It’s Like Revisiting The Scene Of The Crime
The lockdown must be going to my head

Lockdown activities left me swiping on Tinder, stumbling across a fake profile, using pictures of a guy I once knew from my competing days in bikini figure competitions… he didn’t do bikini, just in case you wondered.
I properly fancied this guy; but when I actually met him, I found out that I didn’t really. Not that he wasn’t attractive, there just wasn’t that spark.
Whoah Amanda, blow us away with an amazing story… Sorry.
Anyway, it doesn't matter, this story isn’t about him anyway. I couldn’t find our messages, but in scrolling through my Instagram DMs, what I did find was the messages between myself and my little girl’s dad that preceded the night I became pregnant. It felt like revisiting the scene of the crime.
A mix of emotions, in that I can’t un-wish that night, or anything that went on between us; or him. If I did, it would be like the Butterfly Effect — no him and I wouldn’t have been granted the greatest gift of my life.
We don’t talk. Unless we absolutely have to, in fact, he’s getting married soon; and I wish him well. I essentially, in many ways, live the single parent dream as I don’t really get any of the drama, anymore.
What morbid pleasure is it that makes us torture ourselves with revisiting the past? I could have easily not read the messages, I just couldn’t help myself.

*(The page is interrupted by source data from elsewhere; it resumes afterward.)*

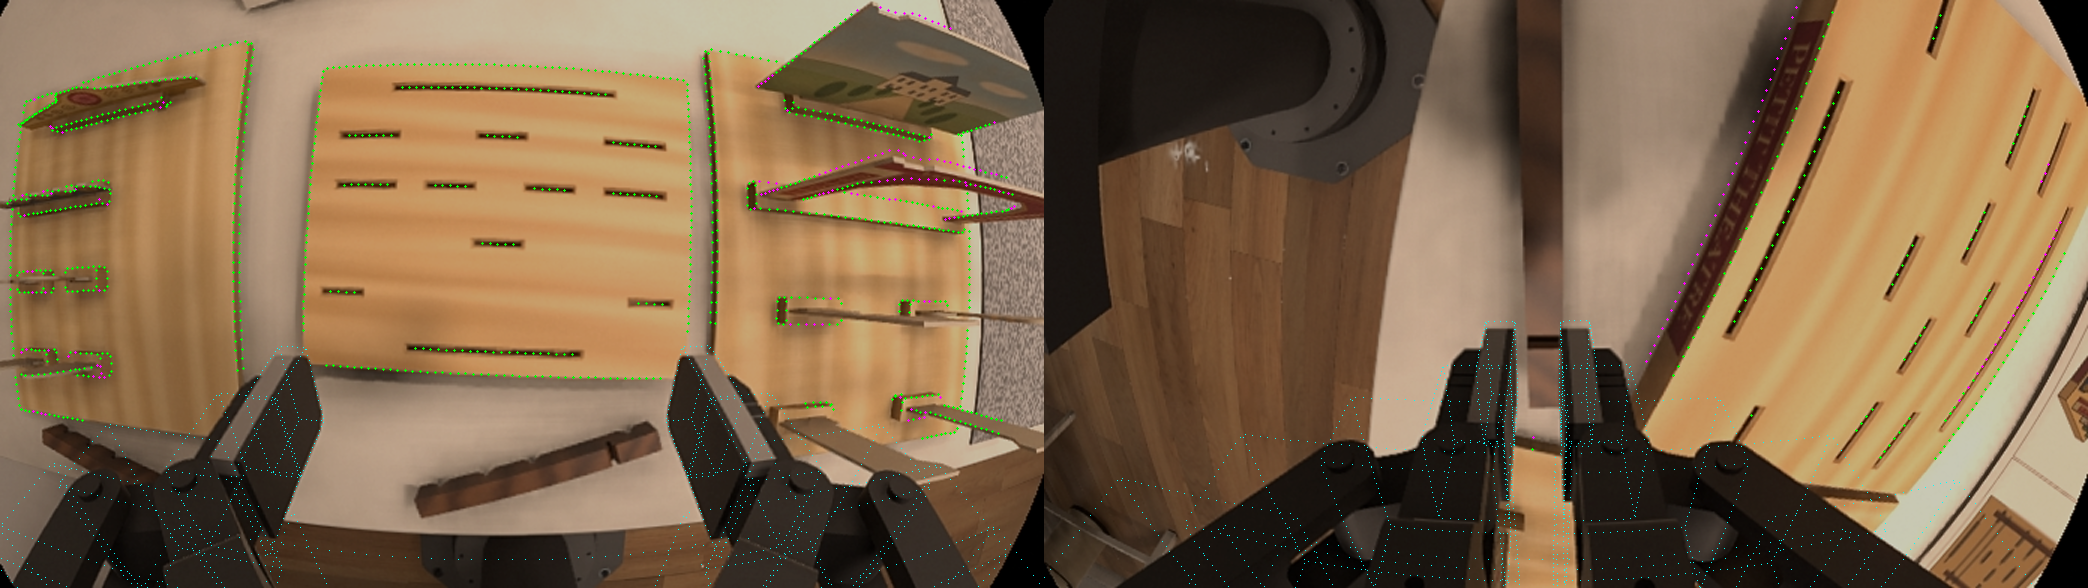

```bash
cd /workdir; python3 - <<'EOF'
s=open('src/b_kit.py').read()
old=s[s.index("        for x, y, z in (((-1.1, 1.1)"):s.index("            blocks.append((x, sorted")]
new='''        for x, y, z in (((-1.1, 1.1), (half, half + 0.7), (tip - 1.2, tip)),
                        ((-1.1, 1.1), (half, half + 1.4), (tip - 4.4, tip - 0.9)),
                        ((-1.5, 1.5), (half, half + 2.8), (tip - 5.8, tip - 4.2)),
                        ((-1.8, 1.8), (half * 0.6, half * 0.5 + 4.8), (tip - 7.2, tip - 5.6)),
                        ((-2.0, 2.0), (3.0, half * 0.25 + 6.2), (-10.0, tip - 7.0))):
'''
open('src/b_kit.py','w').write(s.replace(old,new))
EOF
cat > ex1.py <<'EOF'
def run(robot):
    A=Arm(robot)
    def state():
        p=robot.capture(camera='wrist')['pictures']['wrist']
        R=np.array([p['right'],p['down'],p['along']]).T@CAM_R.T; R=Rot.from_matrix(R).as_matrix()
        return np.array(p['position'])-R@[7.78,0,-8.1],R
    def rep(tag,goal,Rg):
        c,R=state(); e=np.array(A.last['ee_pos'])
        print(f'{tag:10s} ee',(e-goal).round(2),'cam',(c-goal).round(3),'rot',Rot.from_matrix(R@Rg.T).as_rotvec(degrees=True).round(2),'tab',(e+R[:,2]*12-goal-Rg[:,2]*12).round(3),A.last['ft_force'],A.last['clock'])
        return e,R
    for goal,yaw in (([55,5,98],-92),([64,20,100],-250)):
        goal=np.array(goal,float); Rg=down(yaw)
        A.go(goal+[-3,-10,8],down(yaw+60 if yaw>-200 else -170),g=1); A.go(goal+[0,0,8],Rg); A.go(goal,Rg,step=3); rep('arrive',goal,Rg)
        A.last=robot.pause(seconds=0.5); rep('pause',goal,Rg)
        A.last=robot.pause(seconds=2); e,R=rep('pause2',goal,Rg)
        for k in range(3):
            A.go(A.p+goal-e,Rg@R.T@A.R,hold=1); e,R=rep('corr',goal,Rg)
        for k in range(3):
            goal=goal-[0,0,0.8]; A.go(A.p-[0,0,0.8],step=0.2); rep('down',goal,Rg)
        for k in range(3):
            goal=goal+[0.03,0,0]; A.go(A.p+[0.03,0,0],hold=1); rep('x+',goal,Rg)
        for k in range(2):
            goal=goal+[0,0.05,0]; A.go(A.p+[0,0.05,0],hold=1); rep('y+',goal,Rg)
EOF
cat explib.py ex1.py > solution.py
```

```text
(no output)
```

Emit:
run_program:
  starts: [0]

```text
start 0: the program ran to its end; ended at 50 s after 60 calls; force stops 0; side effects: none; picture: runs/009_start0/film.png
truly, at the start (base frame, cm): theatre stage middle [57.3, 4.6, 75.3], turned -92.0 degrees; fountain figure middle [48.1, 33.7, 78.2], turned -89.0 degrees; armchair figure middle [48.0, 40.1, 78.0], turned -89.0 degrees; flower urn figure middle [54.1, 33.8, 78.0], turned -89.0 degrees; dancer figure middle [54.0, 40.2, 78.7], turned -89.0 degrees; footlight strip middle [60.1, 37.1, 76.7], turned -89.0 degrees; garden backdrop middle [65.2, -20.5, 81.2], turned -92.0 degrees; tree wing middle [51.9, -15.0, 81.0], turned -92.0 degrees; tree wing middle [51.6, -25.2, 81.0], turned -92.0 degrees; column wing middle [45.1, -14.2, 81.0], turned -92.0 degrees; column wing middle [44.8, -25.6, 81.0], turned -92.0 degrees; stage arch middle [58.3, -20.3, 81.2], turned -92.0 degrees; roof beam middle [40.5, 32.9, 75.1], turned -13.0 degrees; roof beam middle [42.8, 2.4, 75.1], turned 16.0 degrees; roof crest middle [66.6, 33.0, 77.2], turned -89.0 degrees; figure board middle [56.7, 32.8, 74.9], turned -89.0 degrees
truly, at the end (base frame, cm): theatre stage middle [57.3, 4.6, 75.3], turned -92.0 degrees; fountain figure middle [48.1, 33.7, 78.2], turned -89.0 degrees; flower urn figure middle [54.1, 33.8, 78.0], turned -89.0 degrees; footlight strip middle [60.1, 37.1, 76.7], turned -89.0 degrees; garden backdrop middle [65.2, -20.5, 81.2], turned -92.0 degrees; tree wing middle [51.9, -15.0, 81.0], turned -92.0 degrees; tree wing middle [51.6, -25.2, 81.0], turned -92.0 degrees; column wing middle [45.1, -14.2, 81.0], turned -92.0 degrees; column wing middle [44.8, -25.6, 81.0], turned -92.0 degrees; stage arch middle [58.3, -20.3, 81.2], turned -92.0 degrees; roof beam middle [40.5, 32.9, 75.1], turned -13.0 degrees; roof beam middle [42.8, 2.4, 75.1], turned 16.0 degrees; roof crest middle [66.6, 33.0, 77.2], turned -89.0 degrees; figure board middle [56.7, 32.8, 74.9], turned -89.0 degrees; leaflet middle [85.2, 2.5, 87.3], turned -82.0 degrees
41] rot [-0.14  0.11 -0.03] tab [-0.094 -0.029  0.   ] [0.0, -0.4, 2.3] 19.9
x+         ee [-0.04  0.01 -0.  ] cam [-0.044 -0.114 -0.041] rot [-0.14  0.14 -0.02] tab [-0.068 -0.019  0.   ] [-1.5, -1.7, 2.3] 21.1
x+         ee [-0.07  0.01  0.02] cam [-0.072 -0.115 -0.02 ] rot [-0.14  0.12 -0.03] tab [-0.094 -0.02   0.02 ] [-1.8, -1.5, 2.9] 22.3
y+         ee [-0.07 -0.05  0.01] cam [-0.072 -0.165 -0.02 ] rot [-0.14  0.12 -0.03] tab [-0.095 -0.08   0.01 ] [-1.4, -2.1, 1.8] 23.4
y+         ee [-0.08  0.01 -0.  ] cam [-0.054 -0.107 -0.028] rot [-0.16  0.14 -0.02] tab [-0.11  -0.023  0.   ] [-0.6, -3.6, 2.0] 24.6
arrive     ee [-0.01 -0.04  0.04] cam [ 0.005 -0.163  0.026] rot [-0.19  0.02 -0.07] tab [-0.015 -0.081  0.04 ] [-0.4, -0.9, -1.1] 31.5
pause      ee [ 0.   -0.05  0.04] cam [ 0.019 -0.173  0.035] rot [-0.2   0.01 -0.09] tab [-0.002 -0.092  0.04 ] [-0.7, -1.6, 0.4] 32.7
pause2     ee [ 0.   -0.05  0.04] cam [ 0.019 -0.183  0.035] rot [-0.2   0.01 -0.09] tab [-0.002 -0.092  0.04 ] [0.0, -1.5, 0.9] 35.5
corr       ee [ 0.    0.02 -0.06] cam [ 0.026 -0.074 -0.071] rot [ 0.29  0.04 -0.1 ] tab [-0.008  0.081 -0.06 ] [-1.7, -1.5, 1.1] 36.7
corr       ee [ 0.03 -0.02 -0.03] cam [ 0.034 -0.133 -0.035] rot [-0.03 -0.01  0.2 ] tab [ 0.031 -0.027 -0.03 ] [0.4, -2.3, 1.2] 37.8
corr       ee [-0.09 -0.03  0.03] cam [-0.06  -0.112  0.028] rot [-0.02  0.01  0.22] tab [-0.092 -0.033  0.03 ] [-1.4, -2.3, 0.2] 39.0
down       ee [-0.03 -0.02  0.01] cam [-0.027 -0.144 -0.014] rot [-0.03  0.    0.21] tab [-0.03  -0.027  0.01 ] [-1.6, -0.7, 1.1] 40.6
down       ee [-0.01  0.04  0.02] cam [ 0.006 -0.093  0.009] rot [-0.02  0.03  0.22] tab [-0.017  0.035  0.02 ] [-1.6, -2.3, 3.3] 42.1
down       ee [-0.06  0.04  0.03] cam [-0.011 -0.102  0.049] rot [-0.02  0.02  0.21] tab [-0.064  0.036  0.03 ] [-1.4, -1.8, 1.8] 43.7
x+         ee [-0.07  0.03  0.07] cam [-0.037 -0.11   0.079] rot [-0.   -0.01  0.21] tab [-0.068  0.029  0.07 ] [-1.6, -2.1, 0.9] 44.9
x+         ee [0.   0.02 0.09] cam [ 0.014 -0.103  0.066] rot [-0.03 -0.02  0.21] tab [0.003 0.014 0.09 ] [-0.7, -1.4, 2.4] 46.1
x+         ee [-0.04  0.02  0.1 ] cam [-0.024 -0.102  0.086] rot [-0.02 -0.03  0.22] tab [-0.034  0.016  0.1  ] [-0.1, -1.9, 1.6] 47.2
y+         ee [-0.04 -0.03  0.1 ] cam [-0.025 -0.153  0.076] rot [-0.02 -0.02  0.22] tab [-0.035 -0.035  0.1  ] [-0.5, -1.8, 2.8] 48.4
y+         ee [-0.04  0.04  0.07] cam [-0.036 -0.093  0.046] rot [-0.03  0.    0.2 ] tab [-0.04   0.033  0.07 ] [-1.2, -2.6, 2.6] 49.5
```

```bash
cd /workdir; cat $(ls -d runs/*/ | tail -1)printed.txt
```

It stops there though, I didn’t go profile searching or any of that other wildly masochistic work; we blocked each other many moons ago. I just don’t take any pleasure, or otherwise, from checking on profiles of people that are no longer in my life; a sentiment I can’t say for sure, is the same the other way round.
Reading the messages and seeing this rubbish flirtation; this two-way red flag of a conversation, well, it’s just a little embarrassing more than anything.
I had a single pregnancy into single motherhood and put in short, he wasn’t very nice to me.
Knowing myself as well as I do, having a single pregnancy and raising my girl alone thus far was the only way it was going to work for me. It’s only in having my little girl that I started to heal the wounds that had prevented me from meeting and being with boyfriends that were good for me.
That’s exciting in itself, knowing that’s all still to come.
I’d refused to really date until I’d figured myself out a bit and given myself time to adjust to new motherhood; especially in having become estranged from my remaining family who had emotionally abandoned and abused me when I needed them in postpartum depression. Dating had been the last thing on my mind.
I lost both of my parents before having my little girl; both to alcohol. Becoming a mother had opened up a box of grief I hadn’t processed yet, and also the pain that my little girl wouldn’t get to meet her grandparents who would’ve absolutely adored her.
They hadn’t exactly been the shining example of what a loving relationship is supposed to be like, which was sad all round, of course, what hurts the most is that they aren’t around.
I’m not going to be corny and say that infuriating line ‘everything happens for a reason’, but I do believe that life shapes us and directs us in a certain way in relation to how we move after our hurts.
Some people watch too many films. Some holding designs of a fairytale ending where my daughter's dad and I would find our way back, and be a family.
Oops, I laughed when I typed that.
I’m so glad we happened. I’m also so glad we didn’t happen.
Lucky to not be love-jaded, my track record and some of the stories I could tell leave me every right to be. I love to learn and grow, pinning my hopes on doing a good job of this healing jazz, so that my daughter can go on to have healthy relationships.
I don’t think it’s a bad thing to revisit old messages, as long as you’re doing it from the place of being your own life’s spectator. If anything, tonight’s visit only served to show me how far I’ve come and how well I’m doing.
I’m not going to lie, it did give me the heebie-jeebies, so I won’t make a habit of it. I think I’ll stay present from now on, thank you.